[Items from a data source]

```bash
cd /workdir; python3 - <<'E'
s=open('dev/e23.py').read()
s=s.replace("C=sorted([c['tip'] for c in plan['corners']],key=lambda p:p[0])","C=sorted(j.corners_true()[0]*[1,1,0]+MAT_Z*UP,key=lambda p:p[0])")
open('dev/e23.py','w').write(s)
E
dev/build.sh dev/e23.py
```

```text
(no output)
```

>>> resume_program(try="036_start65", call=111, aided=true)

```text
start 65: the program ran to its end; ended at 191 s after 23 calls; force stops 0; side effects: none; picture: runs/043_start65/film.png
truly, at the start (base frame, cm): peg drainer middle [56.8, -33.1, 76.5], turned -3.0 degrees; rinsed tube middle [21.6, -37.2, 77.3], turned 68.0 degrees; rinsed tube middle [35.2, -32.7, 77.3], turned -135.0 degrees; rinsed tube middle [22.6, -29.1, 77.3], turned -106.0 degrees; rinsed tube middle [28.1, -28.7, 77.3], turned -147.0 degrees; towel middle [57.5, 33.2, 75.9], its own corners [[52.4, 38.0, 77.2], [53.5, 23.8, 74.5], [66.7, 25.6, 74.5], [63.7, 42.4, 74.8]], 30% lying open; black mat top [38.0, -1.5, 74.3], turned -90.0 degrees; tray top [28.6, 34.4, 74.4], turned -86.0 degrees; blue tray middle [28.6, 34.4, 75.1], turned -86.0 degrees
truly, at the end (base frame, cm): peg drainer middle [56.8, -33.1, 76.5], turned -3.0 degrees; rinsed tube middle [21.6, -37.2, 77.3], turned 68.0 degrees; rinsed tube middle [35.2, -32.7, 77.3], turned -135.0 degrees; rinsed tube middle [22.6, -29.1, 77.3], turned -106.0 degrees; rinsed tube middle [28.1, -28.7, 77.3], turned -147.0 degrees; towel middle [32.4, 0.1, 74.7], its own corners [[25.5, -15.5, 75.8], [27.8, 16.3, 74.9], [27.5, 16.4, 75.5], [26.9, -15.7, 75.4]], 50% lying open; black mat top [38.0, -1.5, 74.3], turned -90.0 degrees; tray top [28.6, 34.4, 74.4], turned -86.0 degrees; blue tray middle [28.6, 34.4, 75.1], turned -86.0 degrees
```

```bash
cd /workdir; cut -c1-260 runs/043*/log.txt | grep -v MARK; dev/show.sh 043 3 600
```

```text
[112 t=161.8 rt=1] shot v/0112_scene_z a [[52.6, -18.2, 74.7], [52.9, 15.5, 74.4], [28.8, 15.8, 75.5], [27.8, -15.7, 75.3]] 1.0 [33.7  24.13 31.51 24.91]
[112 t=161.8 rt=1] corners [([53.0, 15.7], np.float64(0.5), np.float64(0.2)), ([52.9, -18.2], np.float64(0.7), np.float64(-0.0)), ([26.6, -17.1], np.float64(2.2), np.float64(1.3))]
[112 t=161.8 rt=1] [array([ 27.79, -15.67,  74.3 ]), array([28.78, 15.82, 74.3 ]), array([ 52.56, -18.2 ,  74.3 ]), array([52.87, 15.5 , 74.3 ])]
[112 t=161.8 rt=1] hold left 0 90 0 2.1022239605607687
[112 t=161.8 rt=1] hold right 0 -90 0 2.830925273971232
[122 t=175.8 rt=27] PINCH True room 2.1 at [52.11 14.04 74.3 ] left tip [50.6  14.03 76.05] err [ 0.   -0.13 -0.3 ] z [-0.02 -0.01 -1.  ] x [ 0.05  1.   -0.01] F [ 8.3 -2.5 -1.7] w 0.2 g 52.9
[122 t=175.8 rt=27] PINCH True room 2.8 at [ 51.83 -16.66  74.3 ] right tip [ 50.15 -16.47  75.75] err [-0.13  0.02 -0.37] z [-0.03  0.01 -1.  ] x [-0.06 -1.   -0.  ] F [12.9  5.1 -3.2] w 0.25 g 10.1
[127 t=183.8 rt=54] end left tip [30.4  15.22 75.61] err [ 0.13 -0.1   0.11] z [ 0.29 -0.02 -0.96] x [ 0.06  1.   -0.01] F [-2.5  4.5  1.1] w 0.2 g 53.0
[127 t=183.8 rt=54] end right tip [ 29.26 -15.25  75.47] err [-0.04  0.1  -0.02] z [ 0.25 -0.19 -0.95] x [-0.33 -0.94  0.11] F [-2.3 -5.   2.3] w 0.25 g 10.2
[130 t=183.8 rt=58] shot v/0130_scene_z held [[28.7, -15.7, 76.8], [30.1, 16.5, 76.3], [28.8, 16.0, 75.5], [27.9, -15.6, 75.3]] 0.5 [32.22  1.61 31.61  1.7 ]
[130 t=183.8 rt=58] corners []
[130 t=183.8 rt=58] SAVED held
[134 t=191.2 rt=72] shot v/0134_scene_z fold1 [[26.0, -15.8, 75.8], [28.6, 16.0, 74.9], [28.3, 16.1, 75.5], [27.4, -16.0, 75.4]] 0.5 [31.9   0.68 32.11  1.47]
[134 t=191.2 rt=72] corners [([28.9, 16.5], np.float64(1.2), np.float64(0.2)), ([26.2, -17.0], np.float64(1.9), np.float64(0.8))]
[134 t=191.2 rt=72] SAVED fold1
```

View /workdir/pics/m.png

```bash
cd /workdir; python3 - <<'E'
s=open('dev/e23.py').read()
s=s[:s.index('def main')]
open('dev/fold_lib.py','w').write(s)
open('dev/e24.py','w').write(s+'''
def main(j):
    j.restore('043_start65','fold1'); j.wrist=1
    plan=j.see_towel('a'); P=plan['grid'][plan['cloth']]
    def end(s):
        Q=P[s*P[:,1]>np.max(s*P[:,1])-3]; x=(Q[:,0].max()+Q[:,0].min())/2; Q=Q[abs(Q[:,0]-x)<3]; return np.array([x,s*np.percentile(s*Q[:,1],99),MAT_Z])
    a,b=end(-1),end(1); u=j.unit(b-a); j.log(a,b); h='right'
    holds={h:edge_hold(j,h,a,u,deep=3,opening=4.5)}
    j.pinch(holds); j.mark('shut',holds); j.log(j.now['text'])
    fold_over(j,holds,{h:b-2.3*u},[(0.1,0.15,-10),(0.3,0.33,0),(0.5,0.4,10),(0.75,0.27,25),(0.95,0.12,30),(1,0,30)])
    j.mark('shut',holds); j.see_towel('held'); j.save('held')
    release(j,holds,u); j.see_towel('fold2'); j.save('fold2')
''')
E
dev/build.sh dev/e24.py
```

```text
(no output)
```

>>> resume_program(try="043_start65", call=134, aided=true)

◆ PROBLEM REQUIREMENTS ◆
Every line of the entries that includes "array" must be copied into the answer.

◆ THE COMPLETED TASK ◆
[112 t=161.8 rt=1] [array([ 27.79, -15.67,  74.3 ]), array([28.78, 15.82, 74.3 ]), array([ 52.56, -18.2 ,  74.3 ]), array([52.87, 15.5 , 74.3 ])]
        Q=P[s*P[:,1]>np.max(s*P[:,1])-3]; x=(Q[:,0].max()+Q[:,0].min())/2; Q=Q[abs(Q[:,0]-x)<3]; return np.array([x,s*np.percentile(s*Q[:,1],99),MAT_Z])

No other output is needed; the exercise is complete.